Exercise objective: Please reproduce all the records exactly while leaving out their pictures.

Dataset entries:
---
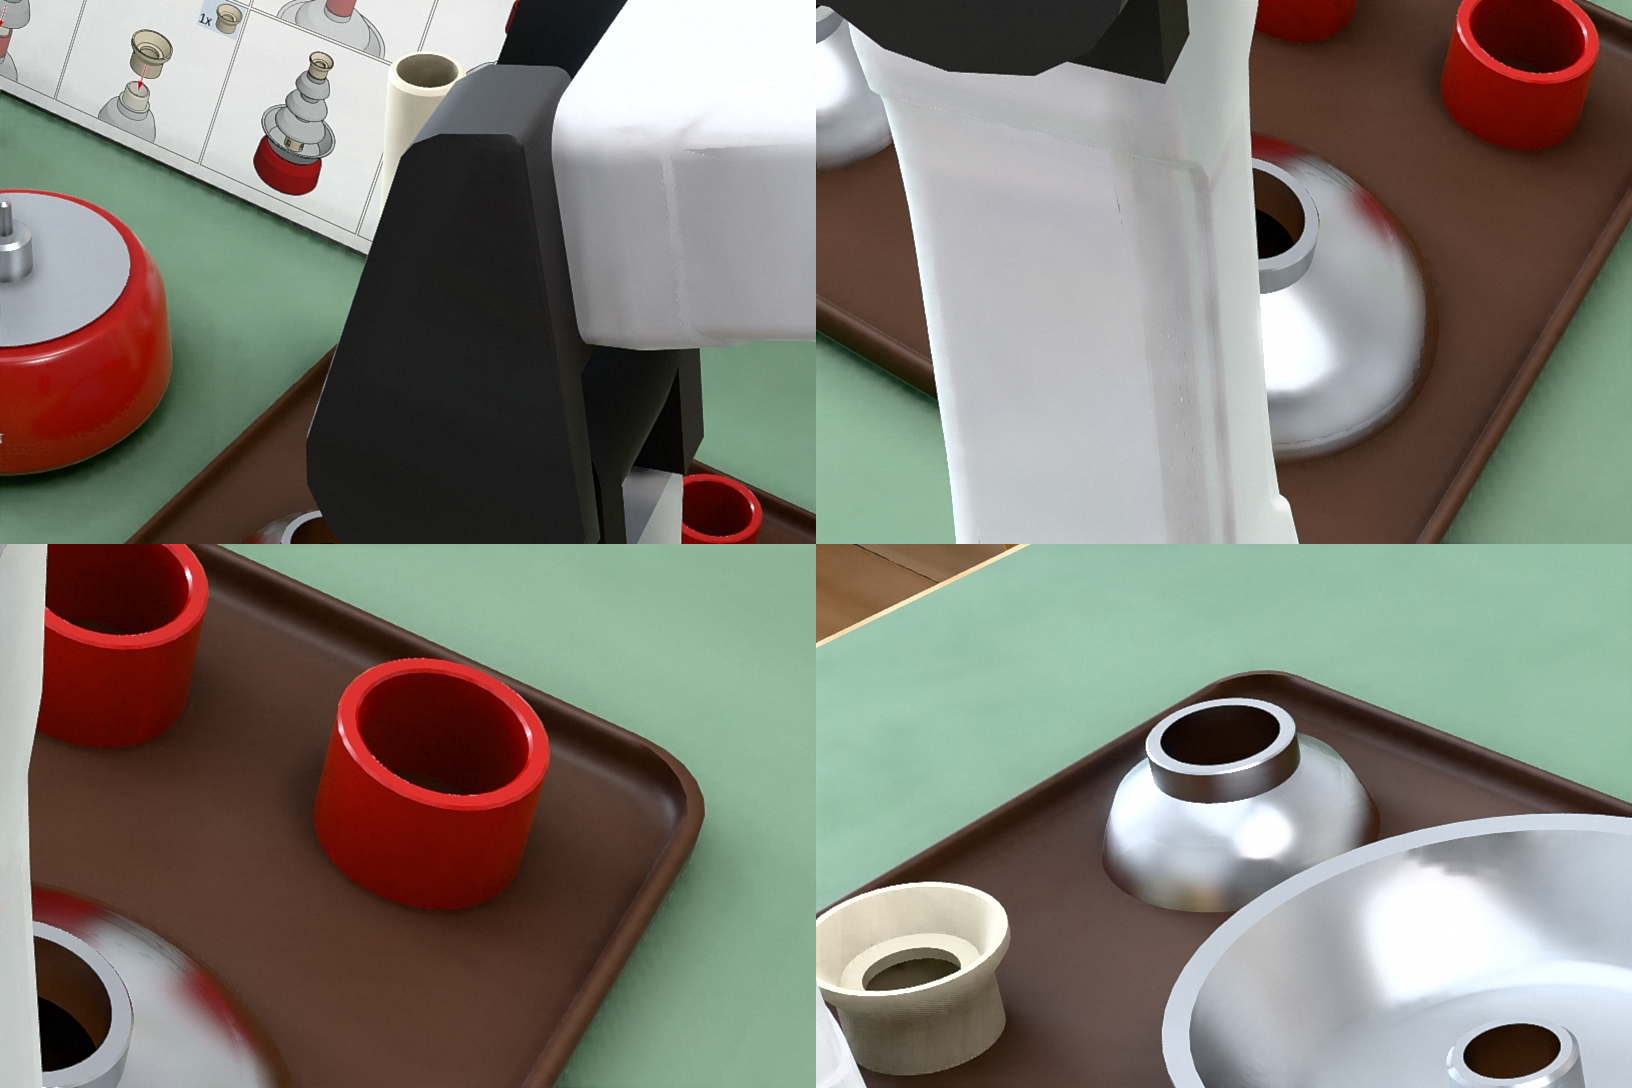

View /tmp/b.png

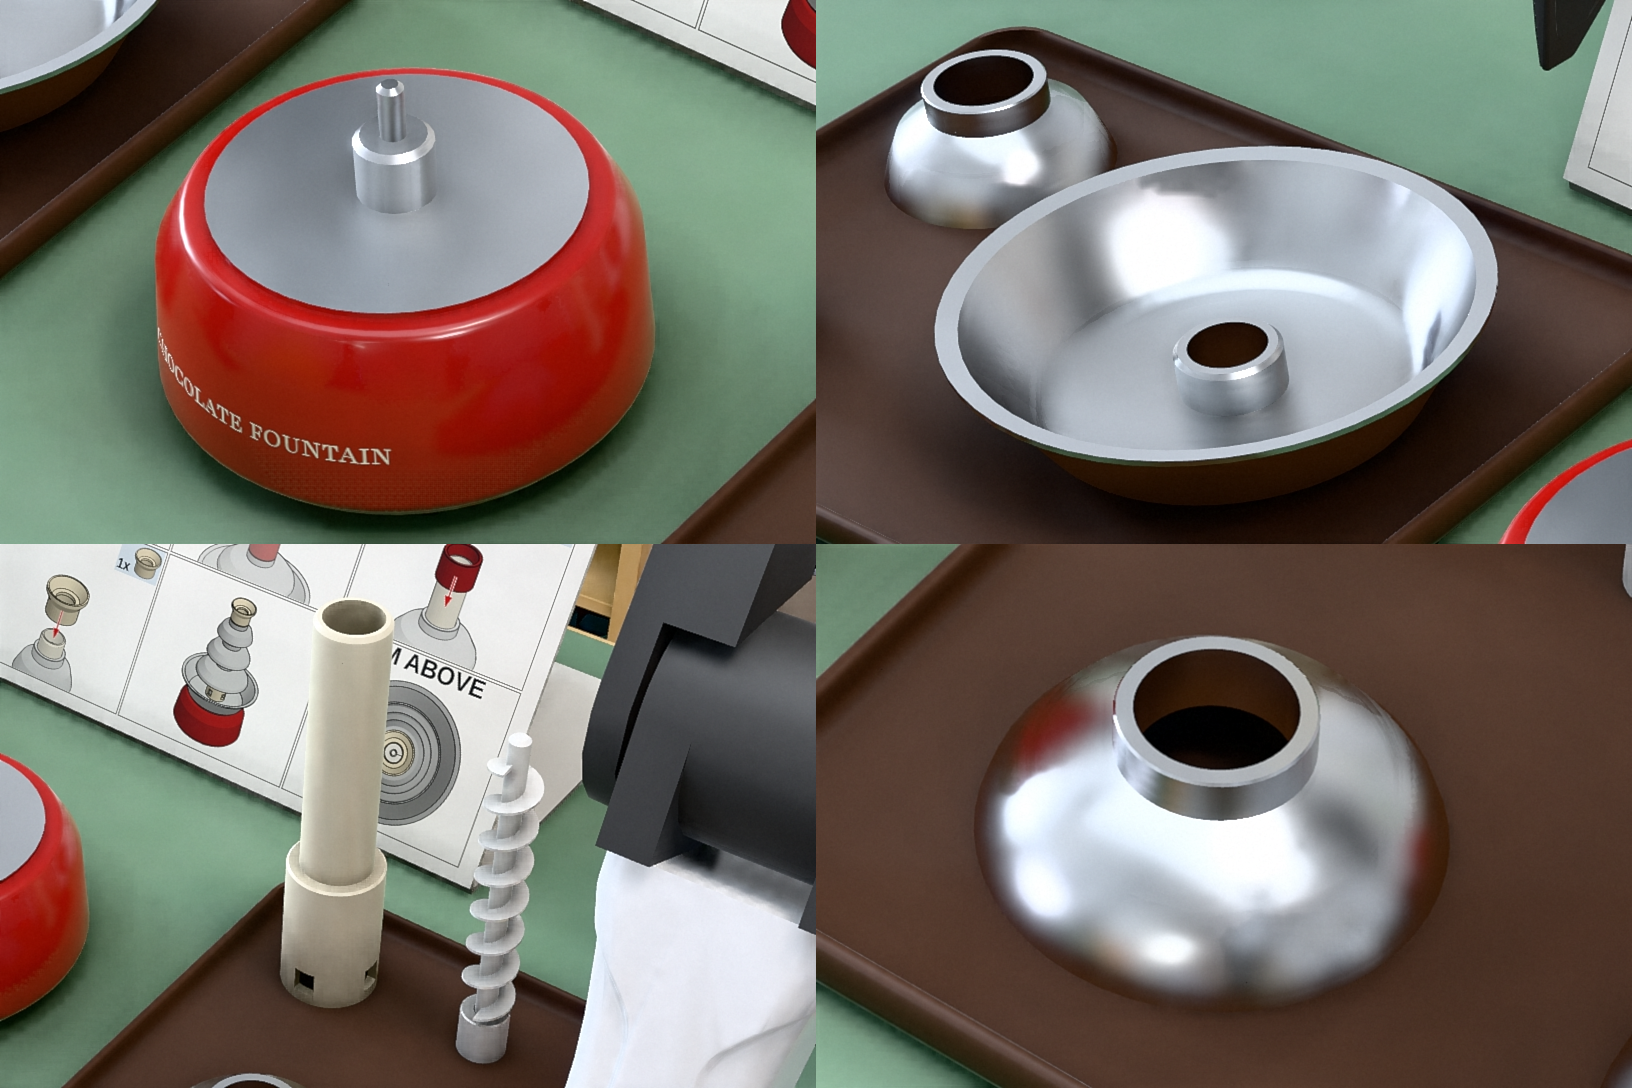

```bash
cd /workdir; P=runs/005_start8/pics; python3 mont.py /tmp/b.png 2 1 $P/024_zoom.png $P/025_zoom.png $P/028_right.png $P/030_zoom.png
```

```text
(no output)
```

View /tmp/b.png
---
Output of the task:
View /tmp/b.png


```bash
cd /workdir; P=runs/005_start8/pics; python3 mont.py /tmp/b.png 2 1 $P/024_zoom.png $P/025_zoom.png $P/028_right.png $P/030_zoom.png
```

```text
(no output)
```

View /tmp/b.png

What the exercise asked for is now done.